Sun Chenjun, Yang Zhihao, Gu Zhiwei, Huang Hua
Department of Neurosurgery, Shaoxing Central Hospital, The Central Affiliated Hospital, Shaoxing University, Shaoxing, Zhejiang, China.
Discov Oncol. 2024 Sep 18;15(1):460. doi: 10.1007/s12672-024-01275-8.
Traditional survival analysis is frequently used to assess the prognosis of ependymomas (EPNs); however, it may not provide additional survival insights for patients who have survived for several years. Thus, the conditional survival (CS) pattern of this disease is yet to be further investigated. This study aimed to evaluate the improvement of survival over time using CS analysis and develop a CS-based nomogram model for real-time dynamic survival estimation for EPN patients.
Data on patients with EPN were collected from the Surveillance, Epidemiology, and End Results (SEER) database. In order to construct and validate the model effectively, the selected patients were randomly divided at 7:3 ratio. CS is defined as the probability of surviving for a specified time period (y years) after initial diagnosis, given that the patient has survived x years. The CS pattern of EPN patients were explored. Then, the least absolute shrinkage and selection operator (LASSO) regression method with tenfold cross-validation was employed to identify prognostic predictors. Multivariate Cox regression was employed to develop a CS-based nomogram model, and we used this model to quantify EPN patient risk. Finally, the performance of the prediction model was also evaluated and verified.

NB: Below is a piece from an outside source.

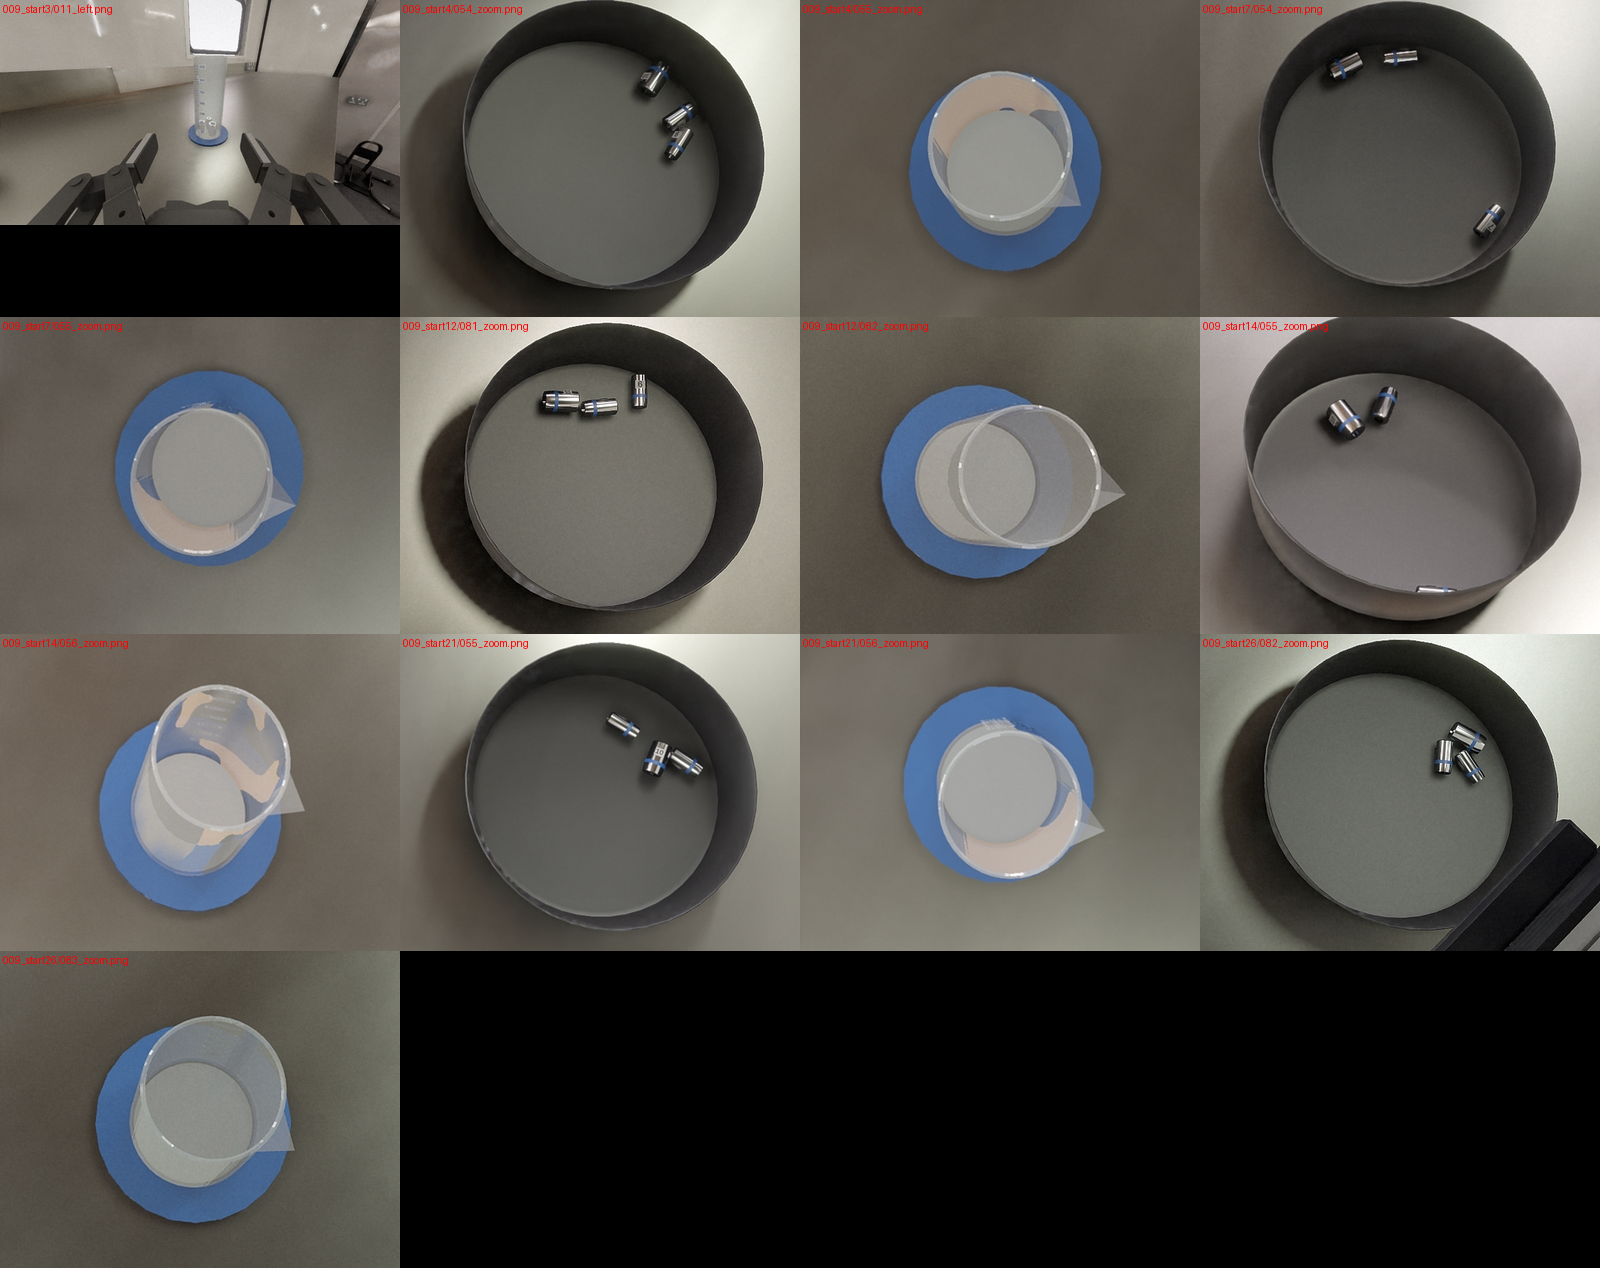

In total, 1829 patients diagnosed with EPN were included in the study, with 1280 and 549 patients in the training and validation cohorts, respectively. The CS analysis demonstrated that patients' OS saw gradual improvements over time. With each additional year of survival post-diagnosis, the 10-year survival rate of EPN patients saw an increase, updating from 74% initially to 79%, 82%, 85%, 87%, 89%, 91%, 93%, 96%, and 98% (after surviving for 1-9 years, respectively). The LASSO regression model, which implements tenfold cross-validation, identified 7 significant predictors (age, tumor grade, tumor site, tumor extension, tumor size, surgery and radiotherapy) to develop a CS-based nomogram model. And further risk stratification was conducted based on nomogram model for these patients. Furthermore, this survival prediction model was successfully validated.
This study described the CS pattern of EPN patients and highlighted the gradual improvement of survival observed over time for long-term survivors. We also developed the first novel CS-nomogram model that enabled individualized and real-time prognosis prediction. But patients must be counselled that individual circumstances may not always accurately reflect the findings of the nomogram.
传统生存分析常用于评估室管膜瘤(EPN)的预后;然而,对于已存活数年的患者,它可能无法提供更多的生存见解。因此,这种疾病的条件生存(CS)模式尚有待进一步研究。本研究旨在使用CS分析评估随时间推移的生存改善情况,并开发基于CS的列线图模型,用于EPN患者的实时动态生存估计。
从监测、流行病学和最终结果(SEER)数据库收集EPN患者的数据。为了有效地构建和验证模型,将选定的患者按7:3的比例随机分组。CS定义为患者在初始诊断后存活x年的情况下,在特定时间段(y年)内存活的概率。探索了EPN患者的CS模式。然后,采用具有十折交叉验证的最小绝对收缩和选择算子(LASSO)回归方法来识别预后预测因素。采用多变量Cox回归开发基于CS的列线图模型,并使用该模型对EPN患者的风险进行量化。最后,对预测模型的性能进行了评估和验证。
本研究共纳入1829例诊断为EPN的患者,训练队列和验证队列分别有1280例和549例患者。CS分析表明,患者的总生存期随时间逐渐改善。诊断后每多存活一年,EPN患者的10年生存率就会提高,从最初的74%分别提高到79%、82%、85%、87%、89%、91%、93%、96%和98%(分别在存活1 - 9年后)。实施十折交叉验证的LASSO回归模型确定了7个显著预测因素(年龄、肿瘤分级、肿瘤部位、肿瘤扩展、肿瘤大小、手术和放疗),以开发基于CS的列线图模型。并基于列线图模型对这些患者进行了进一步的风险分层。此外,该生存预测模型得到了成功验证。
本研究描述了EPN患者的CS模式,并强调了长期幸存者随时间推移观察到的生存逐渐改善情况。我们还开发了首个新型CS列线图模型,能够进行个性化和实时预后预测。但必须告知患者,个体情况可能并不总是准确反映列线图的结果。